「え?」
「ミカヅチの声って……」
「私達にはいつも通りの鳴き声にしか聞こえなかったけど……」
「え、でも……今、ミカヅチがシンに何かされたのかって……」
『さっきおでこをごっつんこしたのが原因じゃない? シン、どうなの?』
ミカヅチが首を傾げると、シンはクスクス笑った。
『だーいせいかーい。さっき、ユウとおでこをくっつけた時にサイコパワーを使ってユウの事を覚醒させてユウがボク達の声を聞き取れるようにしたり気持ちを感じ取れたり出来るようにしたんだ。でも、誰でも出来るわけじゃないし、ユウだってそれがいつだって出来るわけじゃないよ』
「そうなの?」
『うん。ユウ、とりあえずネモにミカヅチを渡してちょうだいな』
「え? うん、わかった……ネモ、ちょっとミカヅチの事を抱き上げてくれる?」
「うん。ミカヅチ、ちょっとごめんね」
ネモがミカヅチをユウから離すと、ミカヅチは目を潤ませながら悲しそうな声を上げた。
「ピカァ……ピカ、ピカチャア……」
「あれ……また鳴き声しか聞こえなくなった。ただ、悲しそうにしてるのだけはハッキリわかるとわかるなぁ……」
「ミカヅチ、ピチューの頃からユウにベッタリだからね。でも、どうして聞こえなくなったんだろ……?」
『声に関してはユウがボク達に触れてないと意味ないし、気持ちに関してはユウが感じ取ろうと集中してたりもっと強い感情じゃないとまだ感じ取れなさそうだからねぇ~。とりあえずミカヅチがそろそろボロ泣きしそうだから背中貸してあげようっかなぁ~。ネモに一回離れるからミカヅチを背中に張り付かせてあげてって伝えてもらって良い? ユウ』
「あ、うん」
ユウは返事をすると、それをネモに伝えた。そしてネモが頷いてからミカヅチをユウの背中に近づけると、ミカヅチはユウにおぶさりながら甘えた声を出した。
『えへへ、ユウだぁ……』
「か、可愛い……ユウ、そのピカチュウさ撫でても良い?」
「うん。でも、ほっぺたとかしっぽは触られるのがあまり好きじゃないみたいだから、毛並みの向きに沿って背中を優しく撫でてあげてね」
「う、うん……!」
スグリが嬉しそうに答え、ユウに甘えるミカヅチを撫でていると、それを見ながらゼイユはため息をついた。

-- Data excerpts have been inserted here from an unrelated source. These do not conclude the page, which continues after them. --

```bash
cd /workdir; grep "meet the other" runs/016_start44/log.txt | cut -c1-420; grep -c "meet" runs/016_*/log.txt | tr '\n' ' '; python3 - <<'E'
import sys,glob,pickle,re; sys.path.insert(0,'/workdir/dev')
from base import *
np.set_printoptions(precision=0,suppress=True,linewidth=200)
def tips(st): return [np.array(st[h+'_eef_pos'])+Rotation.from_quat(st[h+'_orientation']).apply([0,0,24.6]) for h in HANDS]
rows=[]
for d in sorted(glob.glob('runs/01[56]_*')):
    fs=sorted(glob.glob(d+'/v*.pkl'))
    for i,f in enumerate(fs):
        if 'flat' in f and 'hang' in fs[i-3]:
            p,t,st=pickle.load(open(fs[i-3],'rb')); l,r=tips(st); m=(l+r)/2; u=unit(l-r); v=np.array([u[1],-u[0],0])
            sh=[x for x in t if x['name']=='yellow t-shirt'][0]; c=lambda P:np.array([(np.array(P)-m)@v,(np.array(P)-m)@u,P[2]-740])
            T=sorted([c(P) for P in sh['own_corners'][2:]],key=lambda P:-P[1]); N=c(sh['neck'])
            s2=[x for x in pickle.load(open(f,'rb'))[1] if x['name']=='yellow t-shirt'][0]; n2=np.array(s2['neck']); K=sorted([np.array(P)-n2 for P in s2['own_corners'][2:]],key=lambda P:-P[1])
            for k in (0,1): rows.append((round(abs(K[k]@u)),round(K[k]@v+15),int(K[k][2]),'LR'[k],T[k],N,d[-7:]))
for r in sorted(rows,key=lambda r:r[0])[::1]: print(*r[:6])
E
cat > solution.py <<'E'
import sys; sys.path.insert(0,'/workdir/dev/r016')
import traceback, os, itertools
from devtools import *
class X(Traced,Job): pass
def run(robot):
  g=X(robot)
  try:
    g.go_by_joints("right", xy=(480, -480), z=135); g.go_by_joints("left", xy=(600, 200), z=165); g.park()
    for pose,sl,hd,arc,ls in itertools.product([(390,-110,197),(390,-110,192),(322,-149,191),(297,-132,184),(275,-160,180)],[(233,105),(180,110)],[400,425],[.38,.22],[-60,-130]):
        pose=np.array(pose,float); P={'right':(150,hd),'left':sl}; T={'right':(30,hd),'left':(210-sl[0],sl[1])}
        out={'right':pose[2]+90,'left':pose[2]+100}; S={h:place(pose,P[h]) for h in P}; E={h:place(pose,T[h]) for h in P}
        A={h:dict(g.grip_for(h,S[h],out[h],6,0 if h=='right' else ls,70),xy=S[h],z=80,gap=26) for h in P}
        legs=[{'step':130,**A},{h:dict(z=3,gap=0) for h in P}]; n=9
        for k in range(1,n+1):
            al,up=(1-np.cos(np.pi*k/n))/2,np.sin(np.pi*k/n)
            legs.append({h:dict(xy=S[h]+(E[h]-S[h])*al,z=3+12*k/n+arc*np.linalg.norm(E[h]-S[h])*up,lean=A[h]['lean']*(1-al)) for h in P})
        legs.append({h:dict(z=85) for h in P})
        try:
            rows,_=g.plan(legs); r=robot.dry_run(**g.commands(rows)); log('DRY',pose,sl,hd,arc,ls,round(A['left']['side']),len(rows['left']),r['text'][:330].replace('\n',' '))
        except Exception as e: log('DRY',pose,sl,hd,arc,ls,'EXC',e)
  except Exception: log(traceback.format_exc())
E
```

「はあ……もうすっかりピカチュウにメロメロじゃない。まあスグは友達少ないし、ポケモンきっかけで友達増えたらあたしとしても助かるわね」
「俺やライラ、リーグ部の四天王やチャンピオンくらいしか話しかけないもんなぁ……」
「その上、そういった方々から目をかけられているという状況が他のリーグ部の方からすれば面白くないようですし、中々うまくはいきませんね」
「そんな事になってるんだ……」
ユウがスグリを心配そうに見る中、シンはため息をついた。
『人間っていっつもめんどくさい事で悩んだり争ったりしてるよね。他の伝説達ともたまに話してたよ。人間達って変わってるよねぇって』
「そんな事話してるんだ……というか、なんで君達の声が聞こえたり気持ちを感じ取れたりするようにしたの? 最初のと今のはテレパシーだろうけど……」
『ん? 面白そうだったからだよ。今はシュリいないからコミュニケーションに困るだろうし助かったでしょ?』
「それはそうだろうけど……どうして僕だけが出来るの? やっぱりシンも何か知ってるの?」
『知ってるけどぉ……それはまた今度。今はユウの事について話してあげなよ。ほら、ハリーハリー!』
「あ、うん……」
少し納得出来ていないような顔をしながらもユウはふうと息をつくと、カラフシティでの出来事についてゼイユ達に話し始めた。